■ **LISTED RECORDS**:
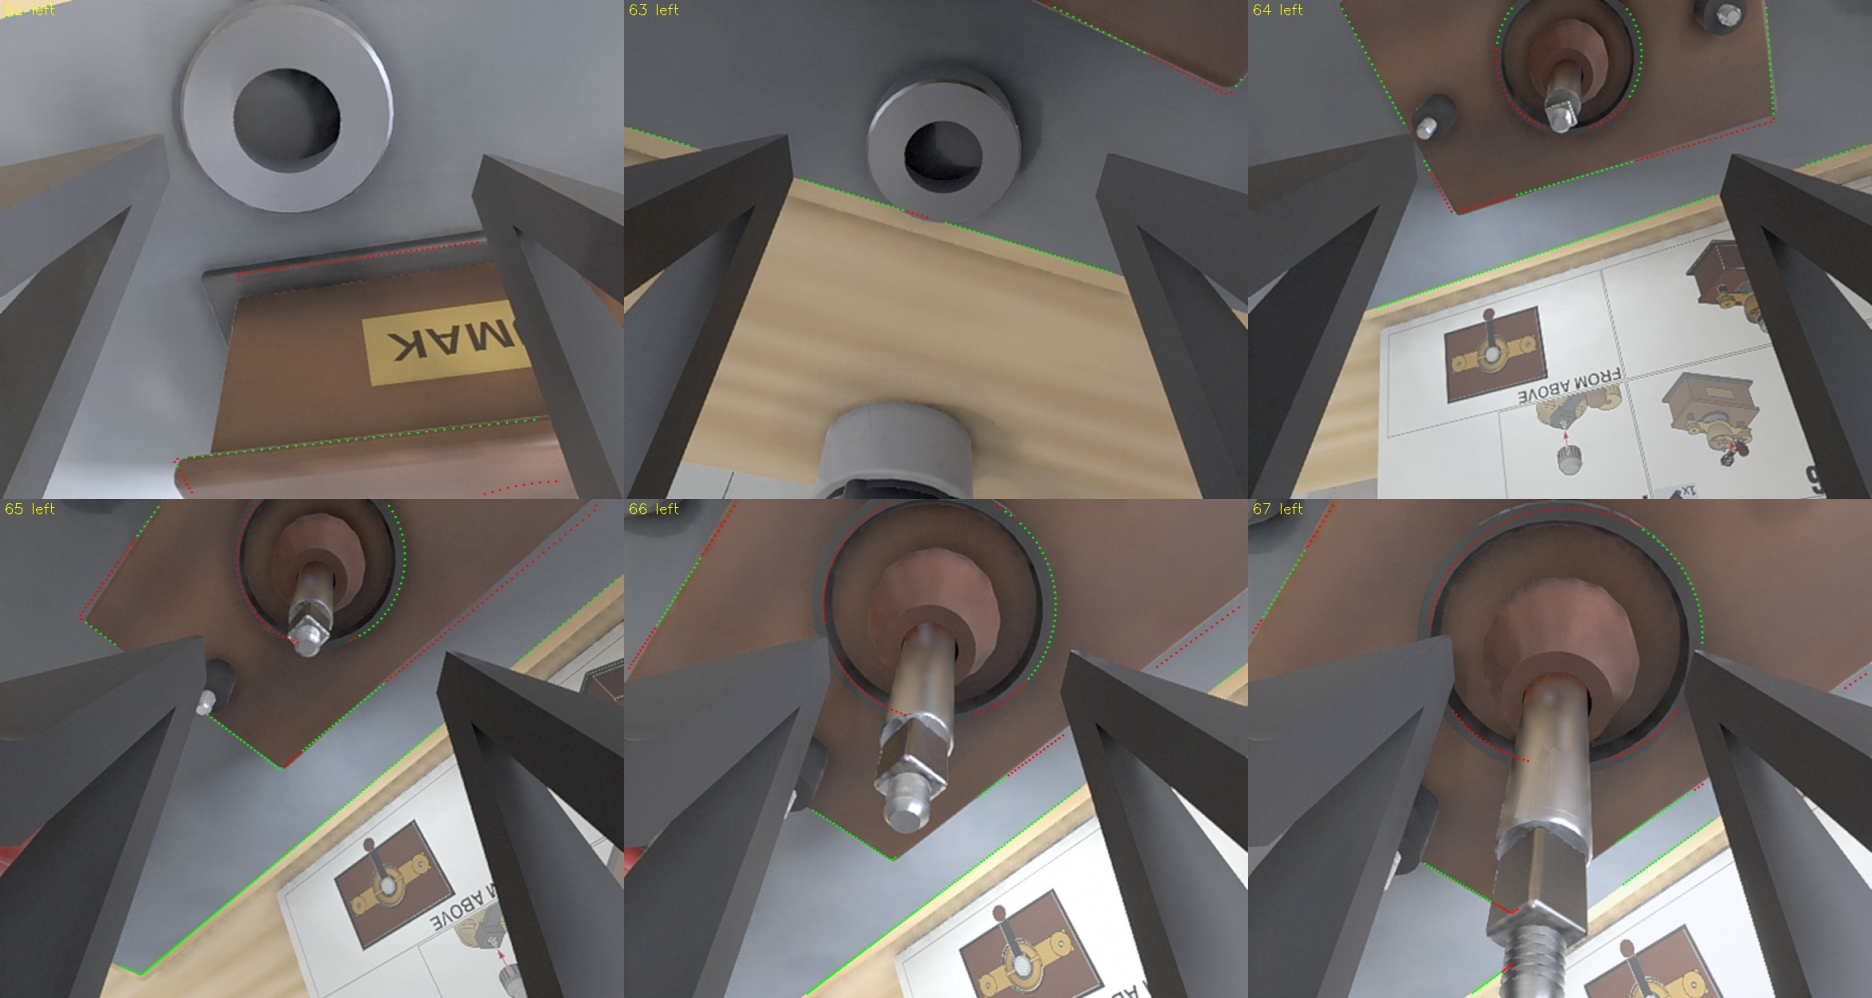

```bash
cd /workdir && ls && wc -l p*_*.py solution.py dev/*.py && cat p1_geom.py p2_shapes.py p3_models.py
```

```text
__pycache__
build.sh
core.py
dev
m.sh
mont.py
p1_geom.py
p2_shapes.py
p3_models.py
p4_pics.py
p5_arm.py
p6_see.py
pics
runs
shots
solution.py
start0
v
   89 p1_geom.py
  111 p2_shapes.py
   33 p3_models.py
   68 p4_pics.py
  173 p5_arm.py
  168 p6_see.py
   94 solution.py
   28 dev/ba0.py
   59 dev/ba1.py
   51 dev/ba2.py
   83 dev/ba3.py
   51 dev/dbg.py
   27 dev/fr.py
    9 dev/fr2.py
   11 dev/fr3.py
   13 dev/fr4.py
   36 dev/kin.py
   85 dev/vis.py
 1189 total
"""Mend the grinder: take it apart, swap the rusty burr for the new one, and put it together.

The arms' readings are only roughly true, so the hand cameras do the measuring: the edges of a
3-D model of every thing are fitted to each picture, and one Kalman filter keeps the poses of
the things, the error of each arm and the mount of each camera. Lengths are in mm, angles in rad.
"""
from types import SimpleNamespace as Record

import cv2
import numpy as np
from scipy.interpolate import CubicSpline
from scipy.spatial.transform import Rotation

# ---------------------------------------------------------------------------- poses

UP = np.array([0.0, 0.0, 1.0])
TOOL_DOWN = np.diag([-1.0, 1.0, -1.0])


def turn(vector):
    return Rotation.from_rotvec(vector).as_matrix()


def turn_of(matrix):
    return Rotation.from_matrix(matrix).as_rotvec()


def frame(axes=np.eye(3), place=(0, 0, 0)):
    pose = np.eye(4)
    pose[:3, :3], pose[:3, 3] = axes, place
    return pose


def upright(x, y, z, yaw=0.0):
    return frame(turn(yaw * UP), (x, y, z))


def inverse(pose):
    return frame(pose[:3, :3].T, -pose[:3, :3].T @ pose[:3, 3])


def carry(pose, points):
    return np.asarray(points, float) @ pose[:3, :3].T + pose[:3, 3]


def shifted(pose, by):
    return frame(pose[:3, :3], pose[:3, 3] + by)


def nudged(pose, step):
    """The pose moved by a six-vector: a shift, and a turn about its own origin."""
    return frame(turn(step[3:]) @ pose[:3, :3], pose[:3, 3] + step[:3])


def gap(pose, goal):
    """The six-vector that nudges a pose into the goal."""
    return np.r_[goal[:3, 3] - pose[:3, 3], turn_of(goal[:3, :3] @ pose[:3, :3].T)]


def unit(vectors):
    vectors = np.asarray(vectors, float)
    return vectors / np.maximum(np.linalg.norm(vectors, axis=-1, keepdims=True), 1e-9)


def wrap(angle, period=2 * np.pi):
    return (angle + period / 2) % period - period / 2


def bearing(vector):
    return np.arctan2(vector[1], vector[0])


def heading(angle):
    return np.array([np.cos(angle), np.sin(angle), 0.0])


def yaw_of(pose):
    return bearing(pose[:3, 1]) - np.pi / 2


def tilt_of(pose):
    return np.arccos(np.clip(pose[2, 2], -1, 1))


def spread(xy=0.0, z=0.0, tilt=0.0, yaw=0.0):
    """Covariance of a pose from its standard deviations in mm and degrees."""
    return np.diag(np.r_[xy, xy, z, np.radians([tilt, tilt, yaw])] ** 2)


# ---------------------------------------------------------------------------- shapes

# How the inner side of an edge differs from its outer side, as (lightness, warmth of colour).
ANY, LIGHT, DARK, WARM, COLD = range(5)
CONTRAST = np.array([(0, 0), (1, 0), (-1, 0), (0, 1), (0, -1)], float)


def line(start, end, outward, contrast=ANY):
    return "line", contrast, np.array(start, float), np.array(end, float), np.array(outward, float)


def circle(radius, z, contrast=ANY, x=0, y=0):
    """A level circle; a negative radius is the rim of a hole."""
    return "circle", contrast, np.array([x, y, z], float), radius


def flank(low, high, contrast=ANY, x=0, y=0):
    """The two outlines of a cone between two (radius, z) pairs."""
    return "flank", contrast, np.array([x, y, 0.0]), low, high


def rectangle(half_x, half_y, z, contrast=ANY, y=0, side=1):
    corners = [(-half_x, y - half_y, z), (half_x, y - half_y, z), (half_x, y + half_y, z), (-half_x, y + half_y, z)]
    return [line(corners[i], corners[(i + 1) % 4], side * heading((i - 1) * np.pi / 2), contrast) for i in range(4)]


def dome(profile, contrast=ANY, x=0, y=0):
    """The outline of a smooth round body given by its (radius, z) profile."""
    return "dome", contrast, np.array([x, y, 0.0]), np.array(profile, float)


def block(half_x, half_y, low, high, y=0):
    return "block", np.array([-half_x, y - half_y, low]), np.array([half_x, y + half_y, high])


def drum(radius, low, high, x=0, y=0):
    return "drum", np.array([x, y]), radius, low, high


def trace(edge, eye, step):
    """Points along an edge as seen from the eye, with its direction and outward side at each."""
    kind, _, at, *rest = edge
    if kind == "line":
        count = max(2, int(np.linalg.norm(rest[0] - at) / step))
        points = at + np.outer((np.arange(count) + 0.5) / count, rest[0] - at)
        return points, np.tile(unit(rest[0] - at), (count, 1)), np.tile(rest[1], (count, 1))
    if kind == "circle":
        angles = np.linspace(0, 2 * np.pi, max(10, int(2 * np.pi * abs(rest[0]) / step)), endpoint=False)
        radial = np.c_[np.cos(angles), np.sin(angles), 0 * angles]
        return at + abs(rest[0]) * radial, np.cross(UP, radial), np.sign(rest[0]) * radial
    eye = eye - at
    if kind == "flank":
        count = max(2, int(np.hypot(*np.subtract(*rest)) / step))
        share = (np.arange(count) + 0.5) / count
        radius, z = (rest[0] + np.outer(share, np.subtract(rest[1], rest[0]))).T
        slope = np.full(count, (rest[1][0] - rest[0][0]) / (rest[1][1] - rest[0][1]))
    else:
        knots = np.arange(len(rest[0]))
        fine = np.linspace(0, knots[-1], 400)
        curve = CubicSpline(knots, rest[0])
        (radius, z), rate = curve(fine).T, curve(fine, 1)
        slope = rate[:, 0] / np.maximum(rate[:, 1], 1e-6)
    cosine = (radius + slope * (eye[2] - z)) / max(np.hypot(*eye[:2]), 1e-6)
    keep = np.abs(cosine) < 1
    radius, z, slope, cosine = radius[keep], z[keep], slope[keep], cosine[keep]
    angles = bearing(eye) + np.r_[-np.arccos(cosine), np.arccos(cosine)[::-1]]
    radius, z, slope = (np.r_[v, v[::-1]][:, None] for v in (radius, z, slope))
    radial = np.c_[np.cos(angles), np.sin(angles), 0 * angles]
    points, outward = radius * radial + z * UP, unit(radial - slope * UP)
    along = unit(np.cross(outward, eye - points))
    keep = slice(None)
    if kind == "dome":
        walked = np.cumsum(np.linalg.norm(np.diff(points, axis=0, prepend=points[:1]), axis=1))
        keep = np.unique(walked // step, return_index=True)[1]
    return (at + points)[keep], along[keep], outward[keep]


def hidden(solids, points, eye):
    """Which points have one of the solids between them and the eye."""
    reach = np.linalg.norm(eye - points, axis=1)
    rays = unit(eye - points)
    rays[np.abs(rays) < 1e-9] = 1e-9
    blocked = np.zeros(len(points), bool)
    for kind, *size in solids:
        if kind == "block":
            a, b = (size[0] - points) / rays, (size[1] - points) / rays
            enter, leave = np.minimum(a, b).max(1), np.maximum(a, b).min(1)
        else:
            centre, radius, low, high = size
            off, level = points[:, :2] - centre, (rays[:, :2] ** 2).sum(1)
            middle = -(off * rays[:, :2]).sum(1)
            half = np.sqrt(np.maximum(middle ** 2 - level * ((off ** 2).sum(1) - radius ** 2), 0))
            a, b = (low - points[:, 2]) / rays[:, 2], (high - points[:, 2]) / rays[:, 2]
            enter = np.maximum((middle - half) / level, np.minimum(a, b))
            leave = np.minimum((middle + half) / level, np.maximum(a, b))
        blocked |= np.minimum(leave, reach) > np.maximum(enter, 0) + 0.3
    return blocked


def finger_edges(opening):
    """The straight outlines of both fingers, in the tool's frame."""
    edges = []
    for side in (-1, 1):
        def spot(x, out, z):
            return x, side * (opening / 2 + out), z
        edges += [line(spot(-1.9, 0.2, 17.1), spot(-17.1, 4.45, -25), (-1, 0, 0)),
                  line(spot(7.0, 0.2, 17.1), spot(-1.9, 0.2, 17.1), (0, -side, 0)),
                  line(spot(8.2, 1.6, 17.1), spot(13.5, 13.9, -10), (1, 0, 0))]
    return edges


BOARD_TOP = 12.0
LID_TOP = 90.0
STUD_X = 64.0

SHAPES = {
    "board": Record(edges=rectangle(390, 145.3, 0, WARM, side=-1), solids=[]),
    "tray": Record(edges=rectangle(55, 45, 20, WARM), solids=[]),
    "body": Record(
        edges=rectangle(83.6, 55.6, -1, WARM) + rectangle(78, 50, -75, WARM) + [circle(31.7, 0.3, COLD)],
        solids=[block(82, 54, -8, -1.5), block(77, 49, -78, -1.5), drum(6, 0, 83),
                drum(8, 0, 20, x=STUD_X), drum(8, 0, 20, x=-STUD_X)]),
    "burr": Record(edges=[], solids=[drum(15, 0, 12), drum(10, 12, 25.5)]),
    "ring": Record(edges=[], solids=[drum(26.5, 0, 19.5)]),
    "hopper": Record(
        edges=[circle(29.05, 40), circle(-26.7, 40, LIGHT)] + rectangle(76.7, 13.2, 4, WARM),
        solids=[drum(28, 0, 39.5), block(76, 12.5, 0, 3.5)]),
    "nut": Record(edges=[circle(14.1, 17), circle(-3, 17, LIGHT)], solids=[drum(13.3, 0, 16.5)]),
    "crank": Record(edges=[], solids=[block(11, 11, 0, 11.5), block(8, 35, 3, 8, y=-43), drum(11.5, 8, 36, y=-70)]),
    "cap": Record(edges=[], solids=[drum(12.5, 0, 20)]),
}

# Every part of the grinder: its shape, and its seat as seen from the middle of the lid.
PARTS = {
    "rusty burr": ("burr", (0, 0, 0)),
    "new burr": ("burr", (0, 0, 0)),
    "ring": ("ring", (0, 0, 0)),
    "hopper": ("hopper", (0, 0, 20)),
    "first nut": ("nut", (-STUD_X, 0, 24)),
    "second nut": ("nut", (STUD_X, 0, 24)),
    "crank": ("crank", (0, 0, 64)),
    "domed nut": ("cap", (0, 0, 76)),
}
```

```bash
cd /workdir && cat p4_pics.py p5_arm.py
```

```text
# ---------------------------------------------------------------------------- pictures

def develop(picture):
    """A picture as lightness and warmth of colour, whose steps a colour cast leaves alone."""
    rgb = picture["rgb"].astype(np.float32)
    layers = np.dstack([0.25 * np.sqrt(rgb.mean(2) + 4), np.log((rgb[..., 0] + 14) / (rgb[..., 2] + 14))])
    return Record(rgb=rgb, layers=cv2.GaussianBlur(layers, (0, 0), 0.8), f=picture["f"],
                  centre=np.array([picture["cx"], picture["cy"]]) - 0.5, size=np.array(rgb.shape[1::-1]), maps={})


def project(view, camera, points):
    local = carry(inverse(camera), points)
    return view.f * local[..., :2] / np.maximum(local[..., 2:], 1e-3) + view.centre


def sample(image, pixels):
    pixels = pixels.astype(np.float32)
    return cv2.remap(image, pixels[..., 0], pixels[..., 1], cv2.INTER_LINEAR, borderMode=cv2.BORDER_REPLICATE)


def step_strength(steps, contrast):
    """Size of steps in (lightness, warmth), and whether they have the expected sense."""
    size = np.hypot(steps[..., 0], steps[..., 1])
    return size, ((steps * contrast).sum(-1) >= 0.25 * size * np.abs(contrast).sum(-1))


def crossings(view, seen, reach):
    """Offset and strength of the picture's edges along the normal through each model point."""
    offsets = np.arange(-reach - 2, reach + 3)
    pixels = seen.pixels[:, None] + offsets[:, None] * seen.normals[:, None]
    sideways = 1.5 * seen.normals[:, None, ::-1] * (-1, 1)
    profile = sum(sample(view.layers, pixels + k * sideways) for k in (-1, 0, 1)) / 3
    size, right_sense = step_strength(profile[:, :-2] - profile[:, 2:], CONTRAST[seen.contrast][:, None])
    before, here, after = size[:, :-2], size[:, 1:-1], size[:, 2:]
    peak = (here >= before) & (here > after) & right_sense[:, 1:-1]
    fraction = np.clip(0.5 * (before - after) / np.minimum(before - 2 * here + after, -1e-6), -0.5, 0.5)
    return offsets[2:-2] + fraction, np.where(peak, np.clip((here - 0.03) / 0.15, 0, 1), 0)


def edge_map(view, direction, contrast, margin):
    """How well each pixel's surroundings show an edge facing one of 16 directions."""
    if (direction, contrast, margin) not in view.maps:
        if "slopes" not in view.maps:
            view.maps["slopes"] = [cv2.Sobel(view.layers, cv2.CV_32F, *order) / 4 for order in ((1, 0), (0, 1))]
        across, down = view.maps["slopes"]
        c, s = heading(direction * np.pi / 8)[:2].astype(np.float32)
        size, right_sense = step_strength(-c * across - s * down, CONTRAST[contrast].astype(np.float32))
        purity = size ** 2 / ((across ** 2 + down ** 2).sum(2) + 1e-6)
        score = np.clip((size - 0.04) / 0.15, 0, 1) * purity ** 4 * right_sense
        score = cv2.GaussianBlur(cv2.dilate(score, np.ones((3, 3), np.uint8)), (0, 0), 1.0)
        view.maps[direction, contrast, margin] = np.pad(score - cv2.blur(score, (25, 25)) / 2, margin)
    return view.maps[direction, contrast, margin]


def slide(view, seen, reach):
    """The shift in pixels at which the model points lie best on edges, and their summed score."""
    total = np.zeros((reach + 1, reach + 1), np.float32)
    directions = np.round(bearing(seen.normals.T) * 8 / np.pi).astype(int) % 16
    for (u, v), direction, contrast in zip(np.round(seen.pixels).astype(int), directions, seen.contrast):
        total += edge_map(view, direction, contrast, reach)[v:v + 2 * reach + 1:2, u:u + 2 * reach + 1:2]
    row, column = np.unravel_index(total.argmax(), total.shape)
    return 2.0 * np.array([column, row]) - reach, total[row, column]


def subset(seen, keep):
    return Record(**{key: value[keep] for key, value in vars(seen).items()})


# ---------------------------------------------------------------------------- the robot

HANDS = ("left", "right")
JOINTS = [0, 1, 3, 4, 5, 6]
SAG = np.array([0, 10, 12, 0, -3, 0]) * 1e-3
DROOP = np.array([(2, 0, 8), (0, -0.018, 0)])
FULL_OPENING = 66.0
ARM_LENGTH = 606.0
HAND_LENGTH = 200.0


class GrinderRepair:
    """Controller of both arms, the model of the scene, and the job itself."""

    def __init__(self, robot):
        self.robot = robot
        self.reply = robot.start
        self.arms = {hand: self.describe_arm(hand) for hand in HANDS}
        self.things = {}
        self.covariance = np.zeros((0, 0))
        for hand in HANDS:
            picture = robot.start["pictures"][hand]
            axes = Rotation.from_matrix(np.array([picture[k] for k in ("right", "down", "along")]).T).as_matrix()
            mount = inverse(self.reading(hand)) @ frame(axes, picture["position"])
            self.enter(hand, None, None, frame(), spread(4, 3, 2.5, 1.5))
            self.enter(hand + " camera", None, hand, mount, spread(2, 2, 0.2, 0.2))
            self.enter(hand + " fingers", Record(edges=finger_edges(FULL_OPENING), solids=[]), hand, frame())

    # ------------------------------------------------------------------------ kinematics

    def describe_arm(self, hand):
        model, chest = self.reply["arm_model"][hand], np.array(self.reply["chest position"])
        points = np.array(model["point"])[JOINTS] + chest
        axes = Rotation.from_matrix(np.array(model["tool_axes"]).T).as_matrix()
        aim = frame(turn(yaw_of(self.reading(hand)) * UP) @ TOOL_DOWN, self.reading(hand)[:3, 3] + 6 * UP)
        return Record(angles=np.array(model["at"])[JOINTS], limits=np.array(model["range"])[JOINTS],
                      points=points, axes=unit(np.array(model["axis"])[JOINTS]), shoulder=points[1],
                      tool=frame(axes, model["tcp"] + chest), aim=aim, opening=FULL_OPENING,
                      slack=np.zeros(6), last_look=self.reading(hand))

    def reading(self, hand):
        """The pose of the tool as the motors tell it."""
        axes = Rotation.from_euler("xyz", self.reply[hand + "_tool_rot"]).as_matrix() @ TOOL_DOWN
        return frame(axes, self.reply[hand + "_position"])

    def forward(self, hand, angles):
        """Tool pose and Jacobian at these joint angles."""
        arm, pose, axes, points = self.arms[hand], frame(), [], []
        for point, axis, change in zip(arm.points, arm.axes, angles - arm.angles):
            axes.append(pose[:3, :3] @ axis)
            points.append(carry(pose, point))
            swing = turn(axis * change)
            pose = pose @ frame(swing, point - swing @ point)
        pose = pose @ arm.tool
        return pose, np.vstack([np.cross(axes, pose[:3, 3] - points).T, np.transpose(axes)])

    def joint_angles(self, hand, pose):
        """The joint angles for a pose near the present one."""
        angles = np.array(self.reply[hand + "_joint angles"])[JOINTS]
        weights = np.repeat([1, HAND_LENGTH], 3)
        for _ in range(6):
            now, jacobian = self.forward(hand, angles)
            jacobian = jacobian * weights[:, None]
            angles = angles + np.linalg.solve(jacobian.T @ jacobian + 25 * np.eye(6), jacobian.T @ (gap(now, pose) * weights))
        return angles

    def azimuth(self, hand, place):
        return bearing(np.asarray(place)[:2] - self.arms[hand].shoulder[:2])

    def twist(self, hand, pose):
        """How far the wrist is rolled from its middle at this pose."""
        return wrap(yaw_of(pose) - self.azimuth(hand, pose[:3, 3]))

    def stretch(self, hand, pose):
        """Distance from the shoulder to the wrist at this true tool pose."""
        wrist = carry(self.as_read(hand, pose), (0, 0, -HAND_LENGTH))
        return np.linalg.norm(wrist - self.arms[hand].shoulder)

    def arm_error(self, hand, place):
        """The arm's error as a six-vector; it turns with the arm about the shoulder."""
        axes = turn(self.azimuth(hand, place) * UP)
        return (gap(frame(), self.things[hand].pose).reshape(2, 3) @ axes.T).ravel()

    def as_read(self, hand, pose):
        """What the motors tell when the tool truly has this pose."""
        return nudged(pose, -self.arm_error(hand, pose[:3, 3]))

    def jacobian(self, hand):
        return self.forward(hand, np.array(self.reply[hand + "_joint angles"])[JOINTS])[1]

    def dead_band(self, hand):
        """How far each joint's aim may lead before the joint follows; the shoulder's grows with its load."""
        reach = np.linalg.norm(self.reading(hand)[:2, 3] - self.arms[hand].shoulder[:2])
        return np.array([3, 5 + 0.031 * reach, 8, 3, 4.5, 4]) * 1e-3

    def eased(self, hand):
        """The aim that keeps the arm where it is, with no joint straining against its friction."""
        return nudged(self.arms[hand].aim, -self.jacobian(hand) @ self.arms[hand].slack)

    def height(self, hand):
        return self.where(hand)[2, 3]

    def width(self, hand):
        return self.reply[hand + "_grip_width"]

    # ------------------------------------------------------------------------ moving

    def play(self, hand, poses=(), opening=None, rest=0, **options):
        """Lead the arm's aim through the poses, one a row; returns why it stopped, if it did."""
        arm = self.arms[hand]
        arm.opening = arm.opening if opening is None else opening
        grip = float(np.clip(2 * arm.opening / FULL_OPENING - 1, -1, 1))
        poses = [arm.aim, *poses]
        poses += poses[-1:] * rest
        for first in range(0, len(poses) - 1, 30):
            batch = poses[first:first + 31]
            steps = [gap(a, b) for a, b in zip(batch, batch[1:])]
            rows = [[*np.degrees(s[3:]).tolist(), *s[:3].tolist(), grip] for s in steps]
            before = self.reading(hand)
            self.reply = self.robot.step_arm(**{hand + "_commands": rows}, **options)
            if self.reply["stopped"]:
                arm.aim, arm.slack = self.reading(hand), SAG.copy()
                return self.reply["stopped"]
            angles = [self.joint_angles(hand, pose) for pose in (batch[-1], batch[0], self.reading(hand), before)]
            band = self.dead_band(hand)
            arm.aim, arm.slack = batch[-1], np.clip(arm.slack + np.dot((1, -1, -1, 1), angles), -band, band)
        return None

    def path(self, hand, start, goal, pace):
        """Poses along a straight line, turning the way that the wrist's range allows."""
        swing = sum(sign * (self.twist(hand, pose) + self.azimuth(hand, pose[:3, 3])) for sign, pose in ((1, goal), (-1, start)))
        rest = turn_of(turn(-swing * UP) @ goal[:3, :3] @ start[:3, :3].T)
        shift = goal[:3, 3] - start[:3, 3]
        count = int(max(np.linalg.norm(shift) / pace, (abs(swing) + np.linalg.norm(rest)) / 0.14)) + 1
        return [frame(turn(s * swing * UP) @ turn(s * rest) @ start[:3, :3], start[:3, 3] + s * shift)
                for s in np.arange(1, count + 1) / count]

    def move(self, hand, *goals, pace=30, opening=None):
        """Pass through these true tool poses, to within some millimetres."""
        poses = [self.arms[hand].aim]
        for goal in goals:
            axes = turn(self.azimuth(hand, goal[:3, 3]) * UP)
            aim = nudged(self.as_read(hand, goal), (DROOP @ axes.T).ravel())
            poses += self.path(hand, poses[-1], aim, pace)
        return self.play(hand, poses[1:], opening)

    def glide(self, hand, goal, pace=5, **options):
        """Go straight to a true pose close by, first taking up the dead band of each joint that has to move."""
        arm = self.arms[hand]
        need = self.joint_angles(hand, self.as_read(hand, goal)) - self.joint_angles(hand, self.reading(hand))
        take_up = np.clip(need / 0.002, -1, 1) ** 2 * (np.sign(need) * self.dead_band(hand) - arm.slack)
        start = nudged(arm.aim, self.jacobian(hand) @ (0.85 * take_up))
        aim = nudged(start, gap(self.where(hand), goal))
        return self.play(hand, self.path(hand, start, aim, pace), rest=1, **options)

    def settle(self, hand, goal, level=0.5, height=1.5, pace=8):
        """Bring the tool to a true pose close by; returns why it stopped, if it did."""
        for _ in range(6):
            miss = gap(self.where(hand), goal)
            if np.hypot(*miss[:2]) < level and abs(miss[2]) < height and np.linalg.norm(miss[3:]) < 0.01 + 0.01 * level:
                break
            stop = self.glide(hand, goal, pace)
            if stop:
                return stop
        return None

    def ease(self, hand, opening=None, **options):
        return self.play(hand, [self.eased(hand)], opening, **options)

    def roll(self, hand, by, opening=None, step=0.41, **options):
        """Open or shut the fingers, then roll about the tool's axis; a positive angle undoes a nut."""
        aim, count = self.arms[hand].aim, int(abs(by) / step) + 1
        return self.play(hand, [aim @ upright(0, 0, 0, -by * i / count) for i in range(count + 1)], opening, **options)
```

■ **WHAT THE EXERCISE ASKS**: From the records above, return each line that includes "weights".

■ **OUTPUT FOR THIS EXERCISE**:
        weights = np.repeat([1, HAND_LENGTH], 3)
            jacobian = jacobian * weights[:, None]
            angles = angles + np.linalg.solve(jacobian.T @ jacobian + 25 * np.eye(6), jacobian.T @ (gap(now, pose) * weights))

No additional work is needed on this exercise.